One-third of the world's protected areas - created to stem the loss of biodiversity - is under intense human pressure from processes including road building, grazing, and urbanisation, a study has found.
The results suggest these areas are not as well guarded as once thought, a reality check for nations striving to meet commitments on biodiversity loss under the Convention on Biological Diversity (CBD), by creating protected lands.
The last global assessment of the impacts of human activity within protected areas was in 1992, a time since which the global extent of protected areas has roughly doubled in size.
However, the assessment in 1992 did not account for the presence of roads and navigable waterways, among other manmade elements.
In a new study by researchers from University of Queensland in Australia sought to more thoroughly assess the current state of protected areas.
They analysed a global map that combines data on built environments, intensive agriculture, pasture lands, human population density, nighttime lights, roads, railways, and navigable waterways.
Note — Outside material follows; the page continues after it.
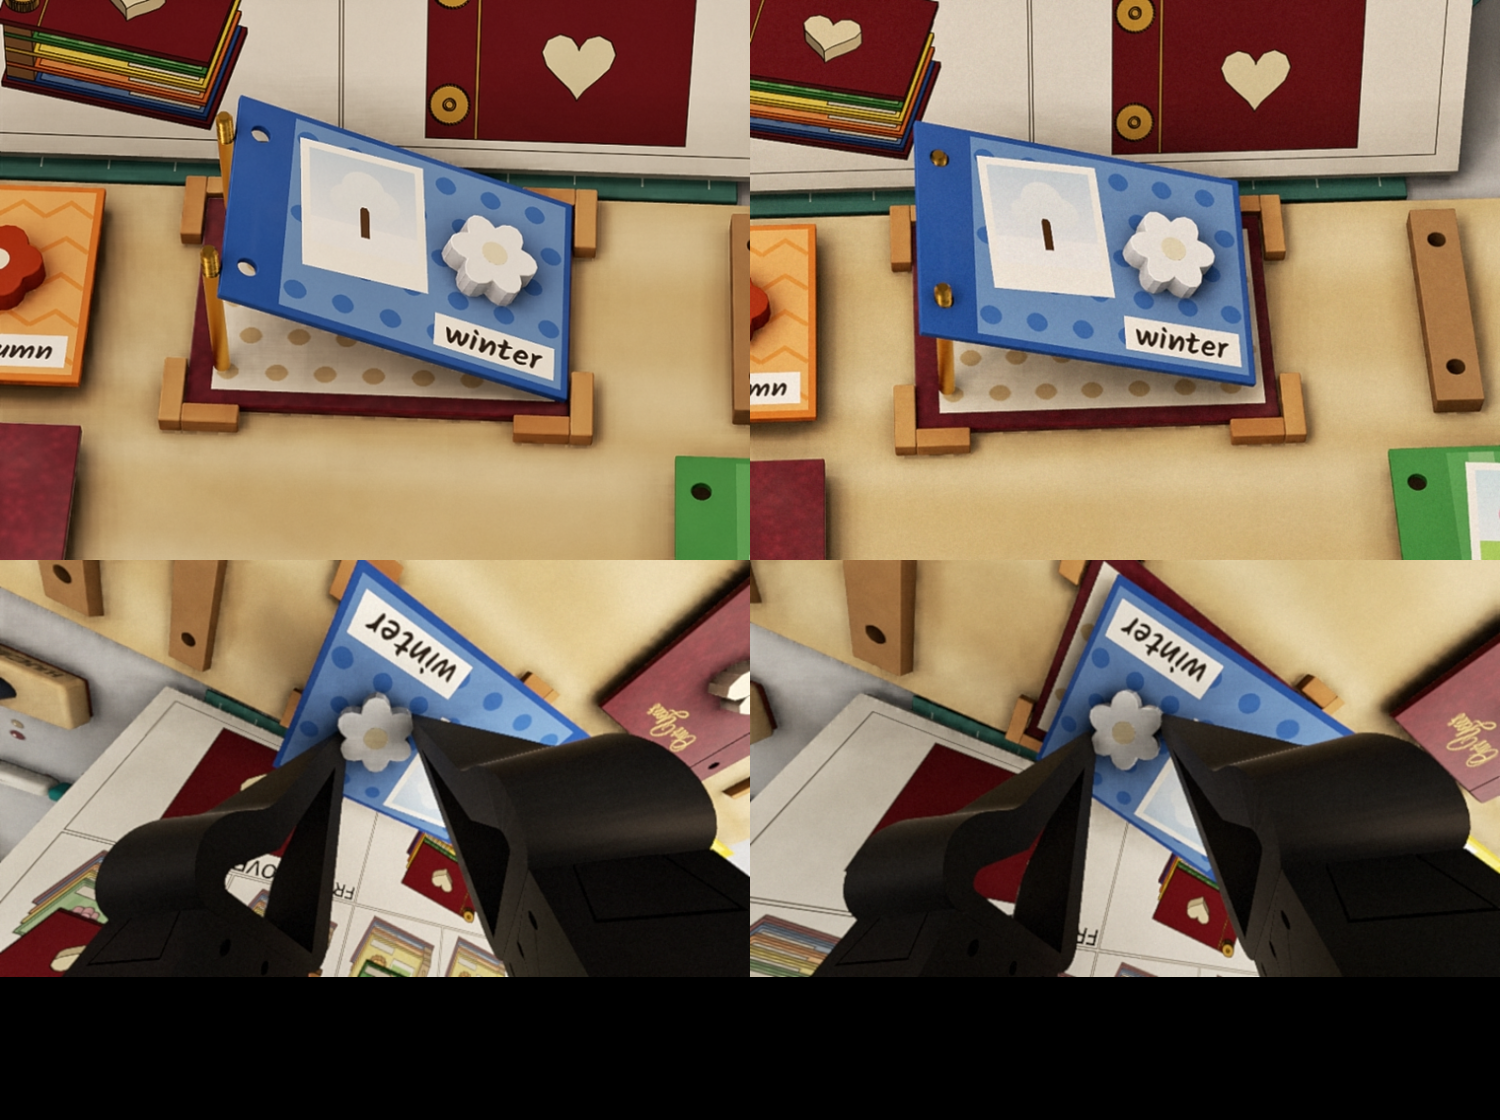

They report that, as a global average, 33 per cent of protected land is under intense human pressure, while 42 per cent of it free of any measurable human pressure.
In terms of designated pockets of protected land, only 10 per cent of lands were completely free of human activity, but most of these regions are in remote areas of high-latitude nations, such as Russia and Canada.
Protected areas designated after 1993 have a lower level of intense human pressure within their borders than those previously designated.
Researchers suggest that this may indicate that more recently designated areas were targeted as protected spaces because they were recognised as being under low human pressure.
Scientists found no relationship between the degree of human pressure and a number of conservation categories. They also suggest that some protected areas could be better categorised to restrict human activity.